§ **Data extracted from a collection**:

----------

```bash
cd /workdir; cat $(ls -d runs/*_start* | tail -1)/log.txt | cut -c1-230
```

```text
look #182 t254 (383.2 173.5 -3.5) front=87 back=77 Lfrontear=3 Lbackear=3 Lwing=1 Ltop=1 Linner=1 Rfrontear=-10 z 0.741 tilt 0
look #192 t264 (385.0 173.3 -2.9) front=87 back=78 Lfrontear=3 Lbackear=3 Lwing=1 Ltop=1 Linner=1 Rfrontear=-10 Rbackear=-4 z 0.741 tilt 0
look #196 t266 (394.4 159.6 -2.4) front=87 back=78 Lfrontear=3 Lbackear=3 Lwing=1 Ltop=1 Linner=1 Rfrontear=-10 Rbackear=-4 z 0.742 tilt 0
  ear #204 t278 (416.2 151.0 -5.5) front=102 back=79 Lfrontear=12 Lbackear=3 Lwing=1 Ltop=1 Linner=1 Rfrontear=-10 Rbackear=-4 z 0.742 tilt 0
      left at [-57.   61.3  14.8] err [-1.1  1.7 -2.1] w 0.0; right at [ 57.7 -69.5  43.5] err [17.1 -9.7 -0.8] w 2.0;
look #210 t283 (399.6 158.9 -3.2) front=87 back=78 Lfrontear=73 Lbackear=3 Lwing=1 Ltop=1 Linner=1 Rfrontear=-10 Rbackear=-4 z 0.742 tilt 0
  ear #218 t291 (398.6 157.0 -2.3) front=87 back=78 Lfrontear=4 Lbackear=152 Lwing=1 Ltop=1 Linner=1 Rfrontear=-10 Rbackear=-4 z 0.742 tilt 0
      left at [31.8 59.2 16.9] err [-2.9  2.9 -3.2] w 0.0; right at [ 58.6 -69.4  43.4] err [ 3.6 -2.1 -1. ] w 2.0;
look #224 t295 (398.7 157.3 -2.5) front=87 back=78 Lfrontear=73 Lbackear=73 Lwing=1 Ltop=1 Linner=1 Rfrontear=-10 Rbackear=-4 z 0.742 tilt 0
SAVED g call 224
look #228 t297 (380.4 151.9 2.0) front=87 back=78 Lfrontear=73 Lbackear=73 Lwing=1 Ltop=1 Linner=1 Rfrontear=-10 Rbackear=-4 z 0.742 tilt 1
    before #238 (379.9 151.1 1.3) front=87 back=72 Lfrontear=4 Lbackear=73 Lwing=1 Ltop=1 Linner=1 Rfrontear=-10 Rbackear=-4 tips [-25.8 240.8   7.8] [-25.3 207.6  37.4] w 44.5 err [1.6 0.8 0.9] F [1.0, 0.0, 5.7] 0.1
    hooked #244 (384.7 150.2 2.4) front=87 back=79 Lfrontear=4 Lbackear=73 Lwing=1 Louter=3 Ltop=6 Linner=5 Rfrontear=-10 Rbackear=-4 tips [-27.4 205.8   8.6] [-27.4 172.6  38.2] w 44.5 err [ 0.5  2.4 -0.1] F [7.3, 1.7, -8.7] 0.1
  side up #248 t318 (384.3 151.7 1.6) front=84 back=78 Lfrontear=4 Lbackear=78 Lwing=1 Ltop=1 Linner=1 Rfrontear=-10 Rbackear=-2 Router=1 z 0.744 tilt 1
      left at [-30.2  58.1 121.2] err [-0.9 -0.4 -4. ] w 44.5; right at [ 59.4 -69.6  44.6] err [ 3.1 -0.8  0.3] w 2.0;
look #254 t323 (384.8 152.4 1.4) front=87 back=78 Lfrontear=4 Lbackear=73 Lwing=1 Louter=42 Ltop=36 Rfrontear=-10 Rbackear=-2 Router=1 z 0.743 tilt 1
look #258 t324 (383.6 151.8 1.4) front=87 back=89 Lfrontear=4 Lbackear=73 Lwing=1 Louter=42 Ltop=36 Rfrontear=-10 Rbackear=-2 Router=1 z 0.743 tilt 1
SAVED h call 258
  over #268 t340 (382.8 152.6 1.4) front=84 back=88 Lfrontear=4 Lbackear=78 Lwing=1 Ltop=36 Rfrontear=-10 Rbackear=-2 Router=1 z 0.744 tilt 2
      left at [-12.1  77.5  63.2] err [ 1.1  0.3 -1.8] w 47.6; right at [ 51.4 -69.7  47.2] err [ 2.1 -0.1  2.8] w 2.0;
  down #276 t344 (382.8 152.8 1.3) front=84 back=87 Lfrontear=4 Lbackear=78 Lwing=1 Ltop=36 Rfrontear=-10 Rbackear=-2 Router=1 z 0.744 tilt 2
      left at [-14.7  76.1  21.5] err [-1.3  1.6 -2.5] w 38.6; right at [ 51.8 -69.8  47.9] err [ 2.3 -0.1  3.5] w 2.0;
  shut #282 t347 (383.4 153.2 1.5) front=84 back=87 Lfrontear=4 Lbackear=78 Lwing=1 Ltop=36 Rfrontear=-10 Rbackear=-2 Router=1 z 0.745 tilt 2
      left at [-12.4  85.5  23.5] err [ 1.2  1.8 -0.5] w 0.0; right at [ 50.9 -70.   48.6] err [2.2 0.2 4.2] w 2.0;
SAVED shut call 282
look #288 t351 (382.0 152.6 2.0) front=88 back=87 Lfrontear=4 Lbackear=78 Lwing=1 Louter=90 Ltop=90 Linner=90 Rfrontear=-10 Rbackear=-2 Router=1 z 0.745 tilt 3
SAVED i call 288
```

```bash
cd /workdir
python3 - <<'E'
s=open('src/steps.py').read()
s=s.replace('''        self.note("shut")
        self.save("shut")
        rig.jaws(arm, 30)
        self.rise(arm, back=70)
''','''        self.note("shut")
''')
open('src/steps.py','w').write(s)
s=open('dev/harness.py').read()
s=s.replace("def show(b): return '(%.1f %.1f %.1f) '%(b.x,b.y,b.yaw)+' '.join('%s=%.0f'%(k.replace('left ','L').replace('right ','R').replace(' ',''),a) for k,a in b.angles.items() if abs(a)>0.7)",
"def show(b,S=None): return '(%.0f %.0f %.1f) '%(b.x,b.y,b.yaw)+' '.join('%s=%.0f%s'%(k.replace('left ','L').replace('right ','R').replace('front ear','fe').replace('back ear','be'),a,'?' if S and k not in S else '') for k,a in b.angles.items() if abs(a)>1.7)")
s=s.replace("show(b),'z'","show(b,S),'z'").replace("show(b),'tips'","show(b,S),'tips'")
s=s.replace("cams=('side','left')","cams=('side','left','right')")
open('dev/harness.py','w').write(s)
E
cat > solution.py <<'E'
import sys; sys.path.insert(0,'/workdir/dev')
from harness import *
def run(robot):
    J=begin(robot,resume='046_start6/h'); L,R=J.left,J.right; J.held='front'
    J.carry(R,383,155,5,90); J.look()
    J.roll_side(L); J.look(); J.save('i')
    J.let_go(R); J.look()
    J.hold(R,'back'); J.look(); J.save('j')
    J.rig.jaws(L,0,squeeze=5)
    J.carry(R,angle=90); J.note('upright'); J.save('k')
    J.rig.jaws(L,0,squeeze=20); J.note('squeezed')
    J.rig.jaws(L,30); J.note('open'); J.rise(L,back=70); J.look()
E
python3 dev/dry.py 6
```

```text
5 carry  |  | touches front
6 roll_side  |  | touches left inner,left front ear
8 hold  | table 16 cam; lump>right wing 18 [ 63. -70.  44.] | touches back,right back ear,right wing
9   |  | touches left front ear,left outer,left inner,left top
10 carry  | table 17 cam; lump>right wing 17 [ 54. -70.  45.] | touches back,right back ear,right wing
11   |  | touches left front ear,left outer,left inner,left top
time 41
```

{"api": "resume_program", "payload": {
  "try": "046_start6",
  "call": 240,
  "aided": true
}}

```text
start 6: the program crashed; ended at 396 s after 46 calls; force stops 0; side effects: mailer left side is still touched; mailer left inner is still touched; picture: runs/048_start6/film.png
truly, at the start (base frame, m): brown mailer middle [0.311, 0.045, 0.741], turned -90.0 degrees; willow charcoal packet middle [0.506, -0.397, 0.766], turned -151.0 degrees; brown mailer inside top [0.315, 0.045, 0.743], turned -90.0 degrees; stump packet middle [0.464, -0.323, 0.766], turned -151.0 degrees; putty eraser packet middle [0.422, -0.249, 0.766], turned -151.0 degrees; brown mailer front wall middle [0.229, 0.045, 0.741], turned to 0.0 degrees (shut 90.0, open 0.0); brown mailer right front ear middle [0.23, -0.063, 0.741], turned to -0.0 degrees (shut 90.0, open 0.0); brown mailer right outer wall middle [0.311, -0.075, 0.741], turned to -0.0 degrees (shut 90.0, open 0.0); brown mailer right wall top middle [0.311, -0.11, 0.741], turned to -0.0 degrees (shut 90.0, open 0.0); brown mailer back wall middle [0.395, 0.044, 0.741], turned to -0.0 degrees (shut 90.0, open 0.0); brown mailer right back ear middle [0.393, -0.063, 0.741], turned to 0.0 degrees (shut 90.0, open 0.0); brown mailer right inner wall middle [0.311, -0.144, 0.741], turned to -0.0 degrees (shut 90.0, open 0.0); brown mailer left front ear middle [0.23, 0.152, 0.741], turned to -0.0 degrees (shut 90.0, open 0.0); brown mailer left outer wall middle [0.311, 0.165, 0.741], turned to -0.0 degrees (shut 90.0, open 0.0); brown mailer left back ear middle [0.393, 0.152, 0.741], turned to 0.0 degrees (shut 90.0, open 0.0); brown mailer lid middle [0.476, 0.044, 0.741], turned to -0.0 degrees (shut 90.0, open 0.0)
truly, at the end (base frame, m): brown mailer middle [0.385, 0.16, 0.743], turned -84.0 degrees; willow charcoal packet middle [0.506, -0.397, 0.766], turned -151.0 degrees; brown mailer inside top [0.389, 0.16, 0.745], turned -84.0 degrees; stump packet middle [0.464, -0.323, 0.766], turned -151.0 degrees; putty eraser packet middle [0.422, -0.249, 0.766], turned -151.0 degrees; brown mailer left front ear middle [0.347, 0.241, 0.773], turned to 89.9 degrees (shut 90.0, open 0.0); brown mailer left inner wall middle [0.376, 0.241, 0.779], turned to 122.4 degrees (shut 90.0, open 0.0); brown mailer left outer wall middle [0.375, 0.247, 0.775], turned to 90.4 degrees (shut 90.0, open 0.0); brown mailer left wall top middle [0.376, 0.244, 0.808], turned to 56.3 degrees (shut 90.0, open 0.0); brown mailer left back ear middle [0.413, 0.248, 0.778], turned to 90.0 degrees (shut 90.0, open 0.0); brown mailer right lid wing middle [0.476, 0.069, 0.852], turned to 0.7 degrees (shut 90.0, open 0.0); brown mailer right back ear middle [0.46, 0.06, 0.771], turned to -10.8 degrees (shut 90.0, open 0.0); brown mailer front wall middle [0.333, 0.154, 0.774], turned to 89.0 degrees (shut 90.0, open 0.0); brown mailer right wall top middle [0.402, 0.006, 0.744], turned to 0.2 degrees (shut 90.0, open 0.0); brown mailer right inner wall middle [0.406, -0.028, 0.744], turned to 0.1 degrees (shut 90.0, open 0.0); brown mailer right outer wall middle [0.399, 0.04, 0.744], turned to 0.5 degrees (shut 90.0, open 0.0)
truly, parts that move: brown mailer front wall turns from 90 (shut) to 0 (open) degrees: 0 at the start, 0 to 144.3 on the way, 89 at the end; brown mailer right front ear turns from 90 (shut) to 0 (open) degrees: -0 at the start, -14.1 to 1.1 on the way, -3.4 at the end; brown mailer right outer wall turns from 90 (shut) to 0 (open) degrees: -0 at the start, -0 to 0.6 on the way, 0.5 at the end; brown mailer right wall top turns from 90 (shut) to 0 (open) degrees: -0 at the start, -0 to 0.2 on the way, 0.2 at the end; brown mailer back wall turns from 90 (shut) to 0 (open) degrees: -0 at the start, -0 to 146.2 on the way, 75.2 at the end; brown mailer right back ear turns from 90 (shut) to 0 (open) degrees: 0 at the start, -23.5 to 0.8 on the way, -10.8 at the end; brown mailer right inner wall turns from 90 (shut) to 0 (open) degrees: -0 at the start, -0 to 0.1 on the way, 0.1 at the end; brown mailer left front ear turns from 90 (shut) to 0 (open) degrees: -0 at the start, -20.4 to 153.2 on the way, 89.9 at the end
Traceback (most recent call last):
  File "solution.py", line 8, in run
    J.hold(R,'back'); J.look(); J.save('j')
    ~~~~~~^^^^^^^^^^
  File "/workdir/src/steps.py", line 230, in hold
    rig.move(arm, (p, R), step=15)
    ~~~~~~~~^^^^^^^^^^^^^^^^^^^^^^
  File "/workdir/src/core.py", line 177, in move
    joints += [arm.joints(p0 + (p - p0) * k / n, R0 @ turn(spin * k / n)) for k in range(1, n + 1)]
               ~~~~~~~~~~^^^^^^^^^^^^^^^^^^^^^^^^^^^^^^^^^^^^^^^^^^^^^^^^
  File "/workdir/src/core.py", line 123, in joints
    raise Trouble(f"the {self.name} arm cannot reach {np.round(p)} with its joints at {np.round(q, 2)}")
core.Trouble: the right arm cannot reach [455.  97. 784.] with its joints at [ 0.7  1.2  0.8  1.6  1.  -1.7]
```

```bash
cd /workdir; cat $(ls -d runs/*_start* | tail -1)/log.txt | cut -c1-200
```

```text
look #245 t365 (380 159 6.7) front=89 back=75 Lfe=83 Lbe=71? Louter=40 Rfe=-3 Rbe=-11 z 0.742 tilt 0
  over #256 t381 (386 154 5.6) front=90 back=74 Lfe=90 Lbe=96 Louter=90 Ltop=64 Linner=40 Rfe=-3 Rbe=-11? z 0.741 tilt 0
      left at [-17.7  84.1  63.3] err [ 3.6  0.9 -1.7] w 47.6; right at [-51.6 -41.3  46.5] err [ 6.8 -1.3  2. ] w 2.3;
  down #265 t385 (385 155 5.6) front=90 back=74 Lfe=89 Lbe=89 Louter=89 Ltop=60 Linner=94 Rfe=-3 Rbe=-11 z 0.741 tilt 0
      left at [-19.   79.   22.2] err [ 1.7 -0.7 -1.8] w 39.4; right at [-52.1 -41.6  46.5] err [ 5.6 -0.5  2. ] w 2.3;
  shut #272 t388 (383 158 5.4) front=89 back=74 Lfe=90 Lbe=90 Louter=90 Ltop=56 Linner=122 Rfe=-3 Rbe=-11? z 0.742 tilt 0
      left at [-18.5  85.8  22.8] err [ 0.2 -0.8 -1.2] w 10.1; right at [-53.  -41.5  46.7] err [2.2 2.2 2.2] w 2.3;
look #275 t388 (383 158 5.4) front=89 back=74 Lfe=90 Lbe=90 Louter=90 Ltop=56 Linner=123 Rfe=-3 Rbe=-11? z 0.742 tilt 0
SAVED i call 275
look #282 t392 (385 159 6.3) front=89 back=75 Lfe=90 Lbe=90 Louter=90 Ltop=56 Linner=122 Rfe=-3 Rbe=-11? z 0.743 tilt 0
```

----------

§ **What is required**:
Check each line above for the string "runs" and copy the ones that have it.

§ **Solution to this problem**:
cd /workdir; cat $(ls -d runs/*_start* | tail -1)/log.txt | cut -c1-230
start 6: the program crashed; ended at 396 s after 46 calls; force stops 0; side effects: mailer left side is still touched; mailer left inner is still touched; picture: runs/048_start6/film.png
cd /workdir; cat $(ls -d runs/*_start* | tail -1)/log.txt | cut -c1-200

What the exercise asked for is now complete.